Wisdom 7:7-14 / Luke 12:35-40
We are often, and rightly, suspicious when something of value comes to us too easily. We know ourselves too well, and we know that whatever we have most wanted and whatever has been most for our good has been had not without a good deal of effort, struggle, or cost. To be sure, it was a cost happily paid, a struggle gladly engaged, and effort willingly made. Even so, we assert that good things come at a cost, and so whatever comes quickly and with ease is more than likely ill gotten.
This is why, no doubt, we can find ourselves resenting those who receive great and wonderful things not by lengthy trial or by years of tiresome service, but merely by the asking. All that time, all those sacrifices, and we still produce at best mediocre work, when at the same time others are, so far as we can see, the recipients of blessings well out of proportion to their merits. However, then we hear about King Solomon and his gift of wisdom. Ironically, while the aged Solomon was notable for his folly, it was this great king in his youth to whom the riches of divine wisdom were laid bare. That is, Solomon's wisdom, his intuitive grasp of the divine pattern in all things and how each thing, both in general and in its particulars, related to everything else and to God, came merely by the asking: I wished, and understanding was given me; and I called, and the spirit of wisdom came upon me.
While we may grit our teeth in envy, waiting hopefully that such as receive good and great things easily will have their reward in a well-earned fall from grace, we are in no way to be commended for these sentiments, rather this sin of envy. The Gospel, after all, is not about the vindication of injured right, nor about the reward of lengthy work and tireless service. The Good News of Jesus Christ is rather about God's calling back all of the sons and daughters of Adam and Eve to share in the divine life. To see anyone depart from a life of sorrow or darkness and embrace Jesus Christ ought for those in the faith to be only a cause for joy.
So, if we have labored long and hard to serve God and keep his commandments, only to see others who labor far less enjoy a much grander and more manifest consolation from God, this too ought to be for us a reason not for resentment, but for delight. Our keeping of God's commandments, our being asked to keep faithful vigil through the first, second, even into the third watch of the night, was never meant to be a way to curry God's favor or to win points with the Almighty. We keep faithful vigil rather because of love, because the beloved delights to do the will of her Lover.

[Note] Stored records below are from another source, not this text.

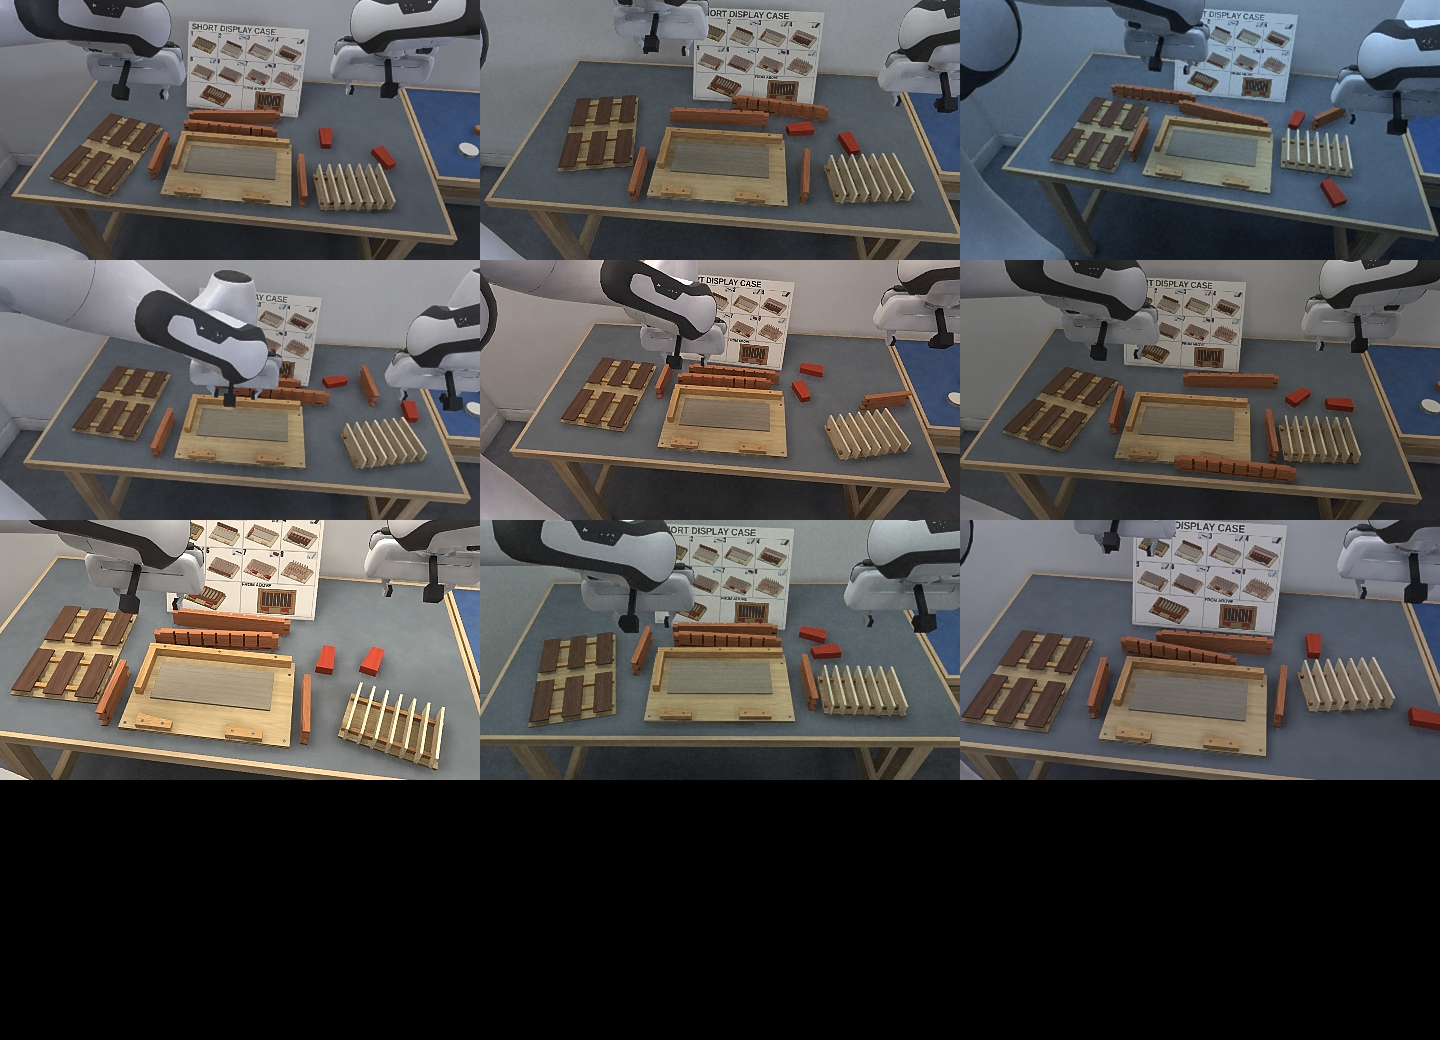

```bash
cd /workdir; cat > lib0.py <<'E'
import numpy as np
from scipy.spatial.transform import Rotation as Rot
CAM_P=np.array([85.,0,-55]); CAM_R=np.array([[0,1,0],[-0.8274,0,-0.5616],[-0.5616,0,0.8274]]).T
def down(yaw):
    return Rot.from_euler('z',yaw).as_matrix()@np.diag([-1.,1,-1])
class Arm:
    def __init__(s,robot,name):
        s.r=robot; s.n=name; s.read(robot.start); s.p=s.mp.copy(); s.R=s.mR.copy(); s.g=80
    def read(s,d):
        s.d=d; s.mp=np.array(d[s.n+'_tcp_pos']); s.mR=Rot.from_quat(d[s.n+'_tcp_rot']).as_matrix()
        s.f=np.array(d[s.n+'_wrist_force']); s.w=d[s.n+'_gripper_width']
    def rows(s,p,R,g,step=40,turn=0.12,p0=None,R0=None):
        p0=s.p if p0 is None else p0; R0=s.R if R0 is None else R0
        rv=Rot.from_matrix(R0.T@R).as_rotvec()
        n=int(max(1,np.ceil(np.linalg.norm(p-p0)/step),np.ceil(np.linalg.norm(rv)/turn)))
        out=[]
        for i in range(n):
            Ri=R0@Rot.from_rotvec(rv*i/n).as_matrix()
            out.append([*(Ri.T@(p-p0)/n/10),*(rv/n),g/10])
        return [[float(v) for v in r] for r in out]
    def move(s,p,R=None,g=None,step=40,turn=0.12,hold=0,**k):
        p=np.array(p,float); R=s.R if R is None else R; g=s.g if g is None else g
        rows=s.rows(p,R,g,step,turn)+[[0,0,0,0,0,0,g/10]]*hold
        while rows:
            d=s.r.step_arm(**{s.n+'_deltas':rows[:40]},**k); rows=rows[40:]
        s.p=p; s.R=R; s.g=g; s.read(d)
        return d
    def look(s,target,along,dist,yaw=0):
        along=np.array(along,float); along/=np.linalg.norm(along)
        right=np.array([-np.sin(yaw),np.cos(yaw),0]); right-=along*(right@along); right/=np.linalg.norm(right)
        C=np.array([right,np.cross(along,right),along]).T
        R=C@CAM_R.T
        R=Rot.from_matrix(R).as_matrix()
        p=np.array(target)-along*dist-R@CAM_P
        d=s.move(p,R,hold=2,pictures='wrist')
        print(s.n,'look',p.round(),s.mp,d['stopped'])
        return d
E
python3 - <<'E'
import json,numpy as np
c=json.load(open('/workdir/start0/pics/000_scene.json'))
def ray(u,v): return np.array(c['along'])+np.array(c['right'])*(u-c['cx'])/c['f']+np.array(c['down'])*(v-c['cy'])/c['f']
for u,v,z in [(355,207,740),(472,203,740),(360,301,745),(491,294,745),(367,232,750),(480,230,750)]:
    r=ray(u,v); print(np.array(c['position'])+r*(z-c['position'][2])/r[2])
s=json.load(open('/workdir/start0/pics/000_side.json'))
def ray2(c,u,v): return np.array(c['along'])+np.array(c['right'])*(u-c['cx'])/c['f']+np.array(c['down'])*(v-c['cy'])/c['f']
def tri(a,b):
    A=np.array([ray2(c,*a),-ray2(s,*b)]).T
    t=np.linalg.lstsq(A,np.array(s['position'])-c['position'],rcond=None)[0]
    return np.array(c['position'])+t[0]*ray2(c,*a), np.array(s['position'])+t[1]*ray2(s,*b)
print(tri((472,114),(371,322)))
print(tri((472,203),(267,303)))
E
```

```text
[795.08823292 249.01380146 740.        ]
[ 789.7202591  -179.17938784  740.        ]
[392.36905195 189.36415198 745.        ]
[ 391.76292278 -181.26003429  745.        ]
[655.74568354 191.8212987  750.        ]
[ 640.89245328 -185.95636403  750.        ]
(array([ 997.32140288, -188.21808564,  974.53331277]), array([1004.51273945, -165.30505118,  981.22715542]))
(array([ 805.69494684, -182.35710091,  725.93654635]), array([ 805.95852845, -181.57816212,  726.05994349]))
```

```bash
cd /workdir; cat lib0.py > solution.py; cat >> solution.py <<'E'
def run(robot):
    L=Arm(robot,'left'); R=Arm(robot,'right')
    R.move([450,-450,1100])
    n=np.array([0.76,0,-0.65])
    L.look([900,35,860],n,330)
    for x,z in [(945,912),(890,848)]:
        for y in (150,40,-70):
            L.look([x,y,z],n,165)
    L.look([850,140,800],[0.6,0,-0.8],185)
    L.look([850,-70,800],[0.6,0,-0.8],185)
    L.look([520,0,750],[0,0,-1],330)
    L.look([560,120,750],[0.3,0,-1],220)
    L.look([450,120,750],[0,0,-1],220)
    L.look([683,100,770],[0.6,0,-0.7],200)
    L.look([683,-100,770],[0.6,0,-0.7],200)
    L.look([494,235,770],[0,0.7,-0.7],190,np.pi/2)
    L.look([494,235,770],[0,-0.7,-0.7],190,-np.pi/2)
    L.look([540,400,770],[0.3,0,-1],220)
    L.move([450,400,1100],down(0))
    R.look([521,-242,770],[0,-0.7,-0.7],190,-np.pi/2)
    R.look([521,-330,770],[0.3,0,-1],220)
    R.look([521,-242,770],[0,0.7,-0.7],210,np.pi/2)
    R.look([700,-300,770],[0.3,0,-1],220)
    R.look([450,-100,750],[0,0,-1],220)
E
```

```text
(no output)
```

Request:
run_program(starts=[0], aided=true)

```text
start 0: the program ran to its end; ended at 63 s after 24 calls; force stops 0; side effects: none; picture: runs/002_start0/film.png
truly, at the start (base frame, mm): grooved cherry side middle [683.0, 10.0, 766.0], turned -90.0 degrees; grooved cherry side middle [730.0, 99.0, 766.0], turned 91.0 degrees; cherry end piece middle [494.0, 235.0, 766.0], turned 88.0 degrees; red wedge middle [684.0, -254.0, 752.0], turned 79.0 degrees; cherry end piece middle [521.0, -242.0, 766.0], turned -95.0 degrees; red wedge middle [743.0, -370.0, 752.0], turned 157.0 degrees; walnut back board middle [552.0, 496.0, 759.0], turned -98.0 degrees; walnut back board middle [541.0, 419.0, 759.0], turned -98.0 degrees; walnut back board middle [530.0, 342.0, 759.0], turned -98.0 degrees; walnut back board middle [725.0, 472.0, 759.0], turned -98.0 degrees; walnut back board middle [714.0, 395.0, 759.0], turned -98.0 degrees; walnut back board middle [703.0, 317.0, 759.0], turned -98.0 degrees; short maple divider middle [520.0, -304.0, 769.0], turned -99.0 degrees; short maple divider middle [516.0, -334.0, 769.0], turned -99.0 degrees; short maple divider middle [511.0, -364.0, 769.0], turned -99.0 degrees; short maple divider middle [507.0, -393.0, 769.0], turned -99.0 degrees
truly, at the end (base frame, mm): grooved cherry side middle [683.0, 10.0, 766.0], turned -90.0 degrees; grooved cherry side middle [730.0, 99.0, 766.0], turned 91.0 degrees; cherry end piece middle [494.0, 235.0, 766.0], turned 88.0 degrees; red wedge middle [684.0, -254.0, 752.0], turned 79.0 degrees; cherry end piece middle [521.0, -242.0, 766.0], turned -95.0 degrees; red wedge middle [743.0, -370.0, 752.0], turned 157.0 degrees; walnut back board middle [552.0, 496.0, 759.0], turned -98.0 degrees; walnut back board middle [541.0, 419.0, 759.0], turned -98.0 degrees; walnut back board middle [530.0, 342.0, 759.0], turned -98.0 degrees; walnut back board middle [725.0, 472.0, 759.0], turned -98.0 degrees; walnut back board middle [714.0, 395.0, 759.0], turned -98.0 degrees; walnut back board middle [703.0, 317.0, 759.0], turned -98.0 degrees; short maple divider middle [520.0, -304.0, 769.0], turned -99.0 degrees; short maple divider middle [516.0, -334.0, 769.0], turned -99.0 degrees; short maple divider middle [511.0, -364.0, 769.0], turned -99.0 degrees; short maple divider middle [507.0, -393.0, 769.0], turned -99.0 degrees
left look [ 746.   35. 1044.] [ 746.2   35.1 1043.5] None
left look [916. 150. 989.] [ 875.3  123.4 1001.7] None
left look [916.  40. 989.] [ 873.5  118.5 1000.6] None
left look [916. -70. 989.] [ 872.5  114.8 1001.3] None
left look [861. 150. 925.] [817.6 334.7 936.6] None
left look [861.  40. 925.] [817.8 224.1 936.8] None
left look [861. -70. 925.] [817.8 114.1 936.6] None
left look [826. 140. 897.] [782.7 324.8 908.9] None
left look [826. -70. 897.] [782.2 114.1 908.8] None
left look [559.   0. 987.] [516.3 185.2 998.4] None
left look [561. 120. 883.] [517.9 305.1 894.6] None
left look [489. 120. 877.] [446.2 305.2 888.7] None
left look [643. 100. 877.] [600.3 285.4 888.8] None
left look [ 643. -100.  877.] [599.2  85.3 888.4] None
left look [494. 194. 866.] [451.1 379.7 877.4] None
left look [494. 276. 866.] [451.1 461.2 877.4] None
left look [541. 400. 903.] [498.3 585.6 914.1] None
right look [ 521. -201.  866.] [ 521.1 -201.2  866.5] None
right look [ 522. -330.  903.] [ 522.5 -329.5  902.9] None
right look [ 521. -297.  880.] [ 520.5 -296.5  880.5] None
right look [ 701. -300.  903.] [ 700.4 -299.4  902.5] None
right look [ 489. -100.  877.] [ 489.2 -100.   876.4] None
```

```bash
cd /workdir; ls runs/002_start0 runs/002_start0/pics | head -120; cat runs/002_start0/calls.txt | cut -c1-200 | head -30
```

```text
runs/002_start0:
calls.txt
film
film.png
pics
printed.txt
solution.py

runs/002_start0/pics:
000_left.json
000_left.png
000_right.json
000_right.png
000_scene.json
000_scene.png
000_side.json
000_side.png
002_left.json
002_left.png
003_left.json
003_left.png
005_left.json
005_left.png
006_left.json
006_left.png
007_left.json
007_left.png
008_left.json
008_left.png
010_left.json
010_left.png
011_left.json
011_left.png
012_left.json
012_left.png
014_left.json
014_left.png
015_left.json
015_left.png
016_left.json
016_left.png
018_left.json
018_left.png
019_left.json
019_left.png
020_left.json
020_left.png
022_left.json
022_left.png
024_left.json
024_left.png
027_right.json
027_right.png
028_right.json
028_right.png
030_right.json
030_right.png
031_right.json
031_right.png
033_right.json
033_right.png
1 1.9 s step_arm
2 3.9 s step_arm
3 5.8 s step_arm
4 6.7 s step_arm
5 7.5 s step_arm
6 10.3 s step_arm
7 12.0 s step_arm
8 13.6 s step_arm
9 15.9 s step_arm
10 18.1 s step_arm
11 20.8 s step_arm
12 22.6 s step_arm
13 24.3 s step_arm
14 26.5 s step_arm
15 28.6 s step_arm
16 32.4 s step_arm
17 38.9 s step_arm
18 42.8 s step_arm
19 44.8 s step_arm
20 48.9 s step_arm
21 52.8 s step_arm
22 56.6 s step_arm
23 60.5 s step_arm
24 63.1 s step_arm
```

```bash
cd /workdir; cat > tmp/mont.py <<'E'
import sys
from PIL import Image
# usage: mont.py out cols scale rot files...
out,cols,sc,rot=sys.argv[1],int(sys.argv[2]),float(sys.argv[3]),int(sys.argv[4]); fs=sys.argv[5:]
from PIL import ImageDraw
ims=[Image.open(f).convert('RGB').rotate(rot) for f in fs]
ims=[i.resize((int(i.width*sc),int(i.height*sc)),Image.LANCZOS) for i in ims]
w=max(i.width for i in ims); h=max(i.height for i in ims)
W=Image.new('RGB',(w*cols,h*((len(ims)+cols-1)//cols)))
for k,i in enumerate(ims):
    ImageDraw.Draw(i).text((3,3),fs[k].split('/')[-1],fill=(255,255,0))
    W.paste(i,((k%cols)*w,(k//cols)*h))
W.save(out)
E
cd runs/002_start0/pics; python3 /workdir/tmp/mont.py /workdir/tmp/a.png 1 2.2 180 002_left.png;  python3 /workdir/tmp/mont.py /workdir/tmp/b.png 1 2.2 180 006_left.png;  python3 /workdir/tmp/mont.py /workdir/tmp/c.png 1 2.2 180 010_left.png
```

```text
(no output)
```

It is, as St Philip Neri reminds us, far easier for a joyful heart to be made perfect than for a downcast one. This is why our response to goodness anywhere ought to be joy, why God may well pass over giving us consolation for our labors. What Philip Neri knew, what he tried to encourage in his fellow priests in the Oratory, and what he teaches us, is that our very service, our being able to be of good use in good cheer to the beloved poor of God is, for those made alive in the risen Christ, itself the very cause of our joy. We are to run God's commandments, when He does enlarge our hearts, rather than follow his path in the hope of a solemn recognition for the good we have done.
The sole prayer we should have, the sole consolation we ought to seek, is the sort that enjoys at one and the same time, the Gift, the Giver, and all those whom the Giver loves. It is the consolation which we gain when we pray together with Philip Neri: O my God, my love! Thou art mine and I am wholly thine. O most adorable God! Thou who hast commanded that I should love Thee; why hast thou given me only one and so narrow a heart?